The C-Terminus Basic Region of TFPIα Dynamically Regulates FV(a) Function: Evaluation of FV-Short

Coagulation Factor V (FV) is present in plasma as an inactive procofactor. Following B-domain removal, the active cofactor FVa, enhances the catalytic efficiency of FXa by several orders of magnitude. Previous findings have established that evolutionary conserved regions within the B-domain play a key role in keeping FV in an inactive state by, in part, concealing FXa binding site(s). These regions of the FV B-domain consist of basic and acidic elements and define the minimal sequence necessary to maintain FV as a procofactor. Recent data have shown that removal of either one of these elements results in FVa-like activity and that B-domain fragments spanning the basic region act in-trans to suppress the activity of FV variants bearing only the acidic region (J Biol Chem. 287:26342-51, 2012, J Biol Chem. 288:30151-60, 2013). Physiologically, forms of FV that are missing a basic region but harbor an acidic region are released by activated platelets. Interestingly, another form of FV that only harbors an acidic region has been described. The variant FV-East Texas results in an alternatively spliced form of FV that has most of the B-domain removed but retains the acidic region (FV-short; J Clin. Invest. 123:3777-87; 2013). Together these forms of FV should be constitutively active. However, it is possible that physiologic ligands that mimic the basic region could inhibit their activity. Previous studies have identified tissue factor pathway inhibitor (TFPIα) as one of these potential ligands. Remarkably, the C-terminal segment of TFPIα shares substantial sequence homology with the FV basic region and binds forms of FV that only harbor the acidic region (PNAS, 110:17838-43; 2013). While there are several remaining unanswered questions, the FV(a)-TFPIα interaction has the potential to fundamentally alter our understanding of cofactor regulation at the site of injury.

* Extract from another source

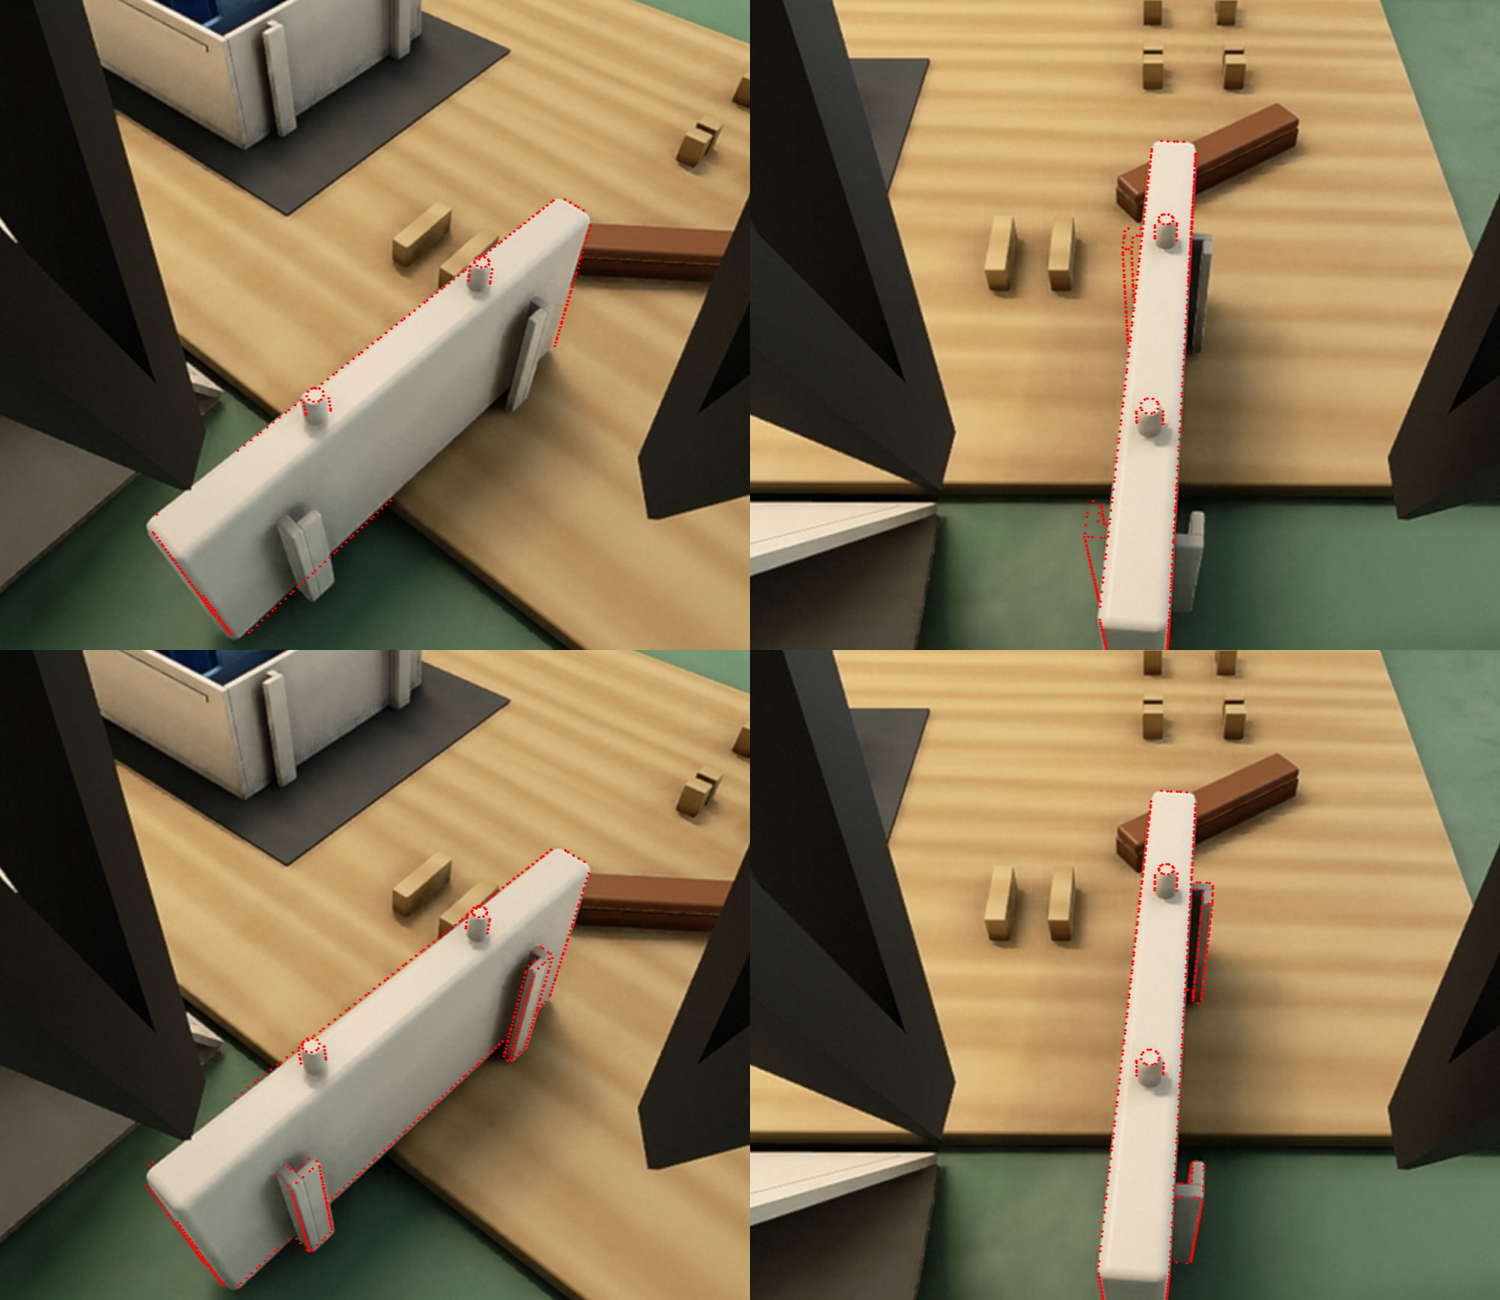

In order to investigate this fascinating prospect, we expressed and purified recombinant FV-short and a protein fragment containing the basic region of TFPIα. As anticipated, FV-short exhibited FVa-like activity, however this cofactor function in the prothrombinase complex was greatly impaired in the presence of TFPIα basic region. Similar results were obtained in clotting assays, supporting the idea of a trans-acting function of TFPIα on FV derivatives missing the acidic region. To better understand the mechanism of interaction, direct binding measurements by fluorescence were established using a labeled TFPIα basic region fragment. Changes in anisotropy were monitored as a function of the FV-short concentration. Analysis of the data revealed a high affinity interaction between FV-short and the TFPIα basic region (K_d = 3.42 ± 0.39 nM). Based on this high affinity, a proportion of FV-short should be largely bound to TFPIα; an observations consistent with the FV-East Texas family. Thus instead of FV-short being constitutively active, when bound to TFPIα it would effectively revert to a procofactor state. To investigate the implications of this circulating complex on function, we next evaluated whether FV-short could be normally converted to FVa by thrombin (IIa) through proteolysis at Arg⁷⁰⁹ and Arg¹⁵⁴⁵ (Arg¹⁰¹⁸ is missing). Surprisingly, in the presence of TFPIα basic region, cleavage at Arg¹⁵⁴⁵ was significantly delayed suggesting TFPIα modulates both the activity of FV and its interaction with IIa. TFPIα could either directly and/or allosterically interfere with IIa binding sites on FV. Based on previous unpublished work in our lab, we believe that the basic region of TFPIα provides a trans-acting sequence that causes FV-short to revert to a procofactor state both functionally and structurally. The absence of Arg¹⁰¹⁸ abrogates proteolysis necessary to alleviate these structural constraints, hence resulting in delayed cleavage at Arg¹⁵⁴⁵.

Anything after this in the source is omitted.